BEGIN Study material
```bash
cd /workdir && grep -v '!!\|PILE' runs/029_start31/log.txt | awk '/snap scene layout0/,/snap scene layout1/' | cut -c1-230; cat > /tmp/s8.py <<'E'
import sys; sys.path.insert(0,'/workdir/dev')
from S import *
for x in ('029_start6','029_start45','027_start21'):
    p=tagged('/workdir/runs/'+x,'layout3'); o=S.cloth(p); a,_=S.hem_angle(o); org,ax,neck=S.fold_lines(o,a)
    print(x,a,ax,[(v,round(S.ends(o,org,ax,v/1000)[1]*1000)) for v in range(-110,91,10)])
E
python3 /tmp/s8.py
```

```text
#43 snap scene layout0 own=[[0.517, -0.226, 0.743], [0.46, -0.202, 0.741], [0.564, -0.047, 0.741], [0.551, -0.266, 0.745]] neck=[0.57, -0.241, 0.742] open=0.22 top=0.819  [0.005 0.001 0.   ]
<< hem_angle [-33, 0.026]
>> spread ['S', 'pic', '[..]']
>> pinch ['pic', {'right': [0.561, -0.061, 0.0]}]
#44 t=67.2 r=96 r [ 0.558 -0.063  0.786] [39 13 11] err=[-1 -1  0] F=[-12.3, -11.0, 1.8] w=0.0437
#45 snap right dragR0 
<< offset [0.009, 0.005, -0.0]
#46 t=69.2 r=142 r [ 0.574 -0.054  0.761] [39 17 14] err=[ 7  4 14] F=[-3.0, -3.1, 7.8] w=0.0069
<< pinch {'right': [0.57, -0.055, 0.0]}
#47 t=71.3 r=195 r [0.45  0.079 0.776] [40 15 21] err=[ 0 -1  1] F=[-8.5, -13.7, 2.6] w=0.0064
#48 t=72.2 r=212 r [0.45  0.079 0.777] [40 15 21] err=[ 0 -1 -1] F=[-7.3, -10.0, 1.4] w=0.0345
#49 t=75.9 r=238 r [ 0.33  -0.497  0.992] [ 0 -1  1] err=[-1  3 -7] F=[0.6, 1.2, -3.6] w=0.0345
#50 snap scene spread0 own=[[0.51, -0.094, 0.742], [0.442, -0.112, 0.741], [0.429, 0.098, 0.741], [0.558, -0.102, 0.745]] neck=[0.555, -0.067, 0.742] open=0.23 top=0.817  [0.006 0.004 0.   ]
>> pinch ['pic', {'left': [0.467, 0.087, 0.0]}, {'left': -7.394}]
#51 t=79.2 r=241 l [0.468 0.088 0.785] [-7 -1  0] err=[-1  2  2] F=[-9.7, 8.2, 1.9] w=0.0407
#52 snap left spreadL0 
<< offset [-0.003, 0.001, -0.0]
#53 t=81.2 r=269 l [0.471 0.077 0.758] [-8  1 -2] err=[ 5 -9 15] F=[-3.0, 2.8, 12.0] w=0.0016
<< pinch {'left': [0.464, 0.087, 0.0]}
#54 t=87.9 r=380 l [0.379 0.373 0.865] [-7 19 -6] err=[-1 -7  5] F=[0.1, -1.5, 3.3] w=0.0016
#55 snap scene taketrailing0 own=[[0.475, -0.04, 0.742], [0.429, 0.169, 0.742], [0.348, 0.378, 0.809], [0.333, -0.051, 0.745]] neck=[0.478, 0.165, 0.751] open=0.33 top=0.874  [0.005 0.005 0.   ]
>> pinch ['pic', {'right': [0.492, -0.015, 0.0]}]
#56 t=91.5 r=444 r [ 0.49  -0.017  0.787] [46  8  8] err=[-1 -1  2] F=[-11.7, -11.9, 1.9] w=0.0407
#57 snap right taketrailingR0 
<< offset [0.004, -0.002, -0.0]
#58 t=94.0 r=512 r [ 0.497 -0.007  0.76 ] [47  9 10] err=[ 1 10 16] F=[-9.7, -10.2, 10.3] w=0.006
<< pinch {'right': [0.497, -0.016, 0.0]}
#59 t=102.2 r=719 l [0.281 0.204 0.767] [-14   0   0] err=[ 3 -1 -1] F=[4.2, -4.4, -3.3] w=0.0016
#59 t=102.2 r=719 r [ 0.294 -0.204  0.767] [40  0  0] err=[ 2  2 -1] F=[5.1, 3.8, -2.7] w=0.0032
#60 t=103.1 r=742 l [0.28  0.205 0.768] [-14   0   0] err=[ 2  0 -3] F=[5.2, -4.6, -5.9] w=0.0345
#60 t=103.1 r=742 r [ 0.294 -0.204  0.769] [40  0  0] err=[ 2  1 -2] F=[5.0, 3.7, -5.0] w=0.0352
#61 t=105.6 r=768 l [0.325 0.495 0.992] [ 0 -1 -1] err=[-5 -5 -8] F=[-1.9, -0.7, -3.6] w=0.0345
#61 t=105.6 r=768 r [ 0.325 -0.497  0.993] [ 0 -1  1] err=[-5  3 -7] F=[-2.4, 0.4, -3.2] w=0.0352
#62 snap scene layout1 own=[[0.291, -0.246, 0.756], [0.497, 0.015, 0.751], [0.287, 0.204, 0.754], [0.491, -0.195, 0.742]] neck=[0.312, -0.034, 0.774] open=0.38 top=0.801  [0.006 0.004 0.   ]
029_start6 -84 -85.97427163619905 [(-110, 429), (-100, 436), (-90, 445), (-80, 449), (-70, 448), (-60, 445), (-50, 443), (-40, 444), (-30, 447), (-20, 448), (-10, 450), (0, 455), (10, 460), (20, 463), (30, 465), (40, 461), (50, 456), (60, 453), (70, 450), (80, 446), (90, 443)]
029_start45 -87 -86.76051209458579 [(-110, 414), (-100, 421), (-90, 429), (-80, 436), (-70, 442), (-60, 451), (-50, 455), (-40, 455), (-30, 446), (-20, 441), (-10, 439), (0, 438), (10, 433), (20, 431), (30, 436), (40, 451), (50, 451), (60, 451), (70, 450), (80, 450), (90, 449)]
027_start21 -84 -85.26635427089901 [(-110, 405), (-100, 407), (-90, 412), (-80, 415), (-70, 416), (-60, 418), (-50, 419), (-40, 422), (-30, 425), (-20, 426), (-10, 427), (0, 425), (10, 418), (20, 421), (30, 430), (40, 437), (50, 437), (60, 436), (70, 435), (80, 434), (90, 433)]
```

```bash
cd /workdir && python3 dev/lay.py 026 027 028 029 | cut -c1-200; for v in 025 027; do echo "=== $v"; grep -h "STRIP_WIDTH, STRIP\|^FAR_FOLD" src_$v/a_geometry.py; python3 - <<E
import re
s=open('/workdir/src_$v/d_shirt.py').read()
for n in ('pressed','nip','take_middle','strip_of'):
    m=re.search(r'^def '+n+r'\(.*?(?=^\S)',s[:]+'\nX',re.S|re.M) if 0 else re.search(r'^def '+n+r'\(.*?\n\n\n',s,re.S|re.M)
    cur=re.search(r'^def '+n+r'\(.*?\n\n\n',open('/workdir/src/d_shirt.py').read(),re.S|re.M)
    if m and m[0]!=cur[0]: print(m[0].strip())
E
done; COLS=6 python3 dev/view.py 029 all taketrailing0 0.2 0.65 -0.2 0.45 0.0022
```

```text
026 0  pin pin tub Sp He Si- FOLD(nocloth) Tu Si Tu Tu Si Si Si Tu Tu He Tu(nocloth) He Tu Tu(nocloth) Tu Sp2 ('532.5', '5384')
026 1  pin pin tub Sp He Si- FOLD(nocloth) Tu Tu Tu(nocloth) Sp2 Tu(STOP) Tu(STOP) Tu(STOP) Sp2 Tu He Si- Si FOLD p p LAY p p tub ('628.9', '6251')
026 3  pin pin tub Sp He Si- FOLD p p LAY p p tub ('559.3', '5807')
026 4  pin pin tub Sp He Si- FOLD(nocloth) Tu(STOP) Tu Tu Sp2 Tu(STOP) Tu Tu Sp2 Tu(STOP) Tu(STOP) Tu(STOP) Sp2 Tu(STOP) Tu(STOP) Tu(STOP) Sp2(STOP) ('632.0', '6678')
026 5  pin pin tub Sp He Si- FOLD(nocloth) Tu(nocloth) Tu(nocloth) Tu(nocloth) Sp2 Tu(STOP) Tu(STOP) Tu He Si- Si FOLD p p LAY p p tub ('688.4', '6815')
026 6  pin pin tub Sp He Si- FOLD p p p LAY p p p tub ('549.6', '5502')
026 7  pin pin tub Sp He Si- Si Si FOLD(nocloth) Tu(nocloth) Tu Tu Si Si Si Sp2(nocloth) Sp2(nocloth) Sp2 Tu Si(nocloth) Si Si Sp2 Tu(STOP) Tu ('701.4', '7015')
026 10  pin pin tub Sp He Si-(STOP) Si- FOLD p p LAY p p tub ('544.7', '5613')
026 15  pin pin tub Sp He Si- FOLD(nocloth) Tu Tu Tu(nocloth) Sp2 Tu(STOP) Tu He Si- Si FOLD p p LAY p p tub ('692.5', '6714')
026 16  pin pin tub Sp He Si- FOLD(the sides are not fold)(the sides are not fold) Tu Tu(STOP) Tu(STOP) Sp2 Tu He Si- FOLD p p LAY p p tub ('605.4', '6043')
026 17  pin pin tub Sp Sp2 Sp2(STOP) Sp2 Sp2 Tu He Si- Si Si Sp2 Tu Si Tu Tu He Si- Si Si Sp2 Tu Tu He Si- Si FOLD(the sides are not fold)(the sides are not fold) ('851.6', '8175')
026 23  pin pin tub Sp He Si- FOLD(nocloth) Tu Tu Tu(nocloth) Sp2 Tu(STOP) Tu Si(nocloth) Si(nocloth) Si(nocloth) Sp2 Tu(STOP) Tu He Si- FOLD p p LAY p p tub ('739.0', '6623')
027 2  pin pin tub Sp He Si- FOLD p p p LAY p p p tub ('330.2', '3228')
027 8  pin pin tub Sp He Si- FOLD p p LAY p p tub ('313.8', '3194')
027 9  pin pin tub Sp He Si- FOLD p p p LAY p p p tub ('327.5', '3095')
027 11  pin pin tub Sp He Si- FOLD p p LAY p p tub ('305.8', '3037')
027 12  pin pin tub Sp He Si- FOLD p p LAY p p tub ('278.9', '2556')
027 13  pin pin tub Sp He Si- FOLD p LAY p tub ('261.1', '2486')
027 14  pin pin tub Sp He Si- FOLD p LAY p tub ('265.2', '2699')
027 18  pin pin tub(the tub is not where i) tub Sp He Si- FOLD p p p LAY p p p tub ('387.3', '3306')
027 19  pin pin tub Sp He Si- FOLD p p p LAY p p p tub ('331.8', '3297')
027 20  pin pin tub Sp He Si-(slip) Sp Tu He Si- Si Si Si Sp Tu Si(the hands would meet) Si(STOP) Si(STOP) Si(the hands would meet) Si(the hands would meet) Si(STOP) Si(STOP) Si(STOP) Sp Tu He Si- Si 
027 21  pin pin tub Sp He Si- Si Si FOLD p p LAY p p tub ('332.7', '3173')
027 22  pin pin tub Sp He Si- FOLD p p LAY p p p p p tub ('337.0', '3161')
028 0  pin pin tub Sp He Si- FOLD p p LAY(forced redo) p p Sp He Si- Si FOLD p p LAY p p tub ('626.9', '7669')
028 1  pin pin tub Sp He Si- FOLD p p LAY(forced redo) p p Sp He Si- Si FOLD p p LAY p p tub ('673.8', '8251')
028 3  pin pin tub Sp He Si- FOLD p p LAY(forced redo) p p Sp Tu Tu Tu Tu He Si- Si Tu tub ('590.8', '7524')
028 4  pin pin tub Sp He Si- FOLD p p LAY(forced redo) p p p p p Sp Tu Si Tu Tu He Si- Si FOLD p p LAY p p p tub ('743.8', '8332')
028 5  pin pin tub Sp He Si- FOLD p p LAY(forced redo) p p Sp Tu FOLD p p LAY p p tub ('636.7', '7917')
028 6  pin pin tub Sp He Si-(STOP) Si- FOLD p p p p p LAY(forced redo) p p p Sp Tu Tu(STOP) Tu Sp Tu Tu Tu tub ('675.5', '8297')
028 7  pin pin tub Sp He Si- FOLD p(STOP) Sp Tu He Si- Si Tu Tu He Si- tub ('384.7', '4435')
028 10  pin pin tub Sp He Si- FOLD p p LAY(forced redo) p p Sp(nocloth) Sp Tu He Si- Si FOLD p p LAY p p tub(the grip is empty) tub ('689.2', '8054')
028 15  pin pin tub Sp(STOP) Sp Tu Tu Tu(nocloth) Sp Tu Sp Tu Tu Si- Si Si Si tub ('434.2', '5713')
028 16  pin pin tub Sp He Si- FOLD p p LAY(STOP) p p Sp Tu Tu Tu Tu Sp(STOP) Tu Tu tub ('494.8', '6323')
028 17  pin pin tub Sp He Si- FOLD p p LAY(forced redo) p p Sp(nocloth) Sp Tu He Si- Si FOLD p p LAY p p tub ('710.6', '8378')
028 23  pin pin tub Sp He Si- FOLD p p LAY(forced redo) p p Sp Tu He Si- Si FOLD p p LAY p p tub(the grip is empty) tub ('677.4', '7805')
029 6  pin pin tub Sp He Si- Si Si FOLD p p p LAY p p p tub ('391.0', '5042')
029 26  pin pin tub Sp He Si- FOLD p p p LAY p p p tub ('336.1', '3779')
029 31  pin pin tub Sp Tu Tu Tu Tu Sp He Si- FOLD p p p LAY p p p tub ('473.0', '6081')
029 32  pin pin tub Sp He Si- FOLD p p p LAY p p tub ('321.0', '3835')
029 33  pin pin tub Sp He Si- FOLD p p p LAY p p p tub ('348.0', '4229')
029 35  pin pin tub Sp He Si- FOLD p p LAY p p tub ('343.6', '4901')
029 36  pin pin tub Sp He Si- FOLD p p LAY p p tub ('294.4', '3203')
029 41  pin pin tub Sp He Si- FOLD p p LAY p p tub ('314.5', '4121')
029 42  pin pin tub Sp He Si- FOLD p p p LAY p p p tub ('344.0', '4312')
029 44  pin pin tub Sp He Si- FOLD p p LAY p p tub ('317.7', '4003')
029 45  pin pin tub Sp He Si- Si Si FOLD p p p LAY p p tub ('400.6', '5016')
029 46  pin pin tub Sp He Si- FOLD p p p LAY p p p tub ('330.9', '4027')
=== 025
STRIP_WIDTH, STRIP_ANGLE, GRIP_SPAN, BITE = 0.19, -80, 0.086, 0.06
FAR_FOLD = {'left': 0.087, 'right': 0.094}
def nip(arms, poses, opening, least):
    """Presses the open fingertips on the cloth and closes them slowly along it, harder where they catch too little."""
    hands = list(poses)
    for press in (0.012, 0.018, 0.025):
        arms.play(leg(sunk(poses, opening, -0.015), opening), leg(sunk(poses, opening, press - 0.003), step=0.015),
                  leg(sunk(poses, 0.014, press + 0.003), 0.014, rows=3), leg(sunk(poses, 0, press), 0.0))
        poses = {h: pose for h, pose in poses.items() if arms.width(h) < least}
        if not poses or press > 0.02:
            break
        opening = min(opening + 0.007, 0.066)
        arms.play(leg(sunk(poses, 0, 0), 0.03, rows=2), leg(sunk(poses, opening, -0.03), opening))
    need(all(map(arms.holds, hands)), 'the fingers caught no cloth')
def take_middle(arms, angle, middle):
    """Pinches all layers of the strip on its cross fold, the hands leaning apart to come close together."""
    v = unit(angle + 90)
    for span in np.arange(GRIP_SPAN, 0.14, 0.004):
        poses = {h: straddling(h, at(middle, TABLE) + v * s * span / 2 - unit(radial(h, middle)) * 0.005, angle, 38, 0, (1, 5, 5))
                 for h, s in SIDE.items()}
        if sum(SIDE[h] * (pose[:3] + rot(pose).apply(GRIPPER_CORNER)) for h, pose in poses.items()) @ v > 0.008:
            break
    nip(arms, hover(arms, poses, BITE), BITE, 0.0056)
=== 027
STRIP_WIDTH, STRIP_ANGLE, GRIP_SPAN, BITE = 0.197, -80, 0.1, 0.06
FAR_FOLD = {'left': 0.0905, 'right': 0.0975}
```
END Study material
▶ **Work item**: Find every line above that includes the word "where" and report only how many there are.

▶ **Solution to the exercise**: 2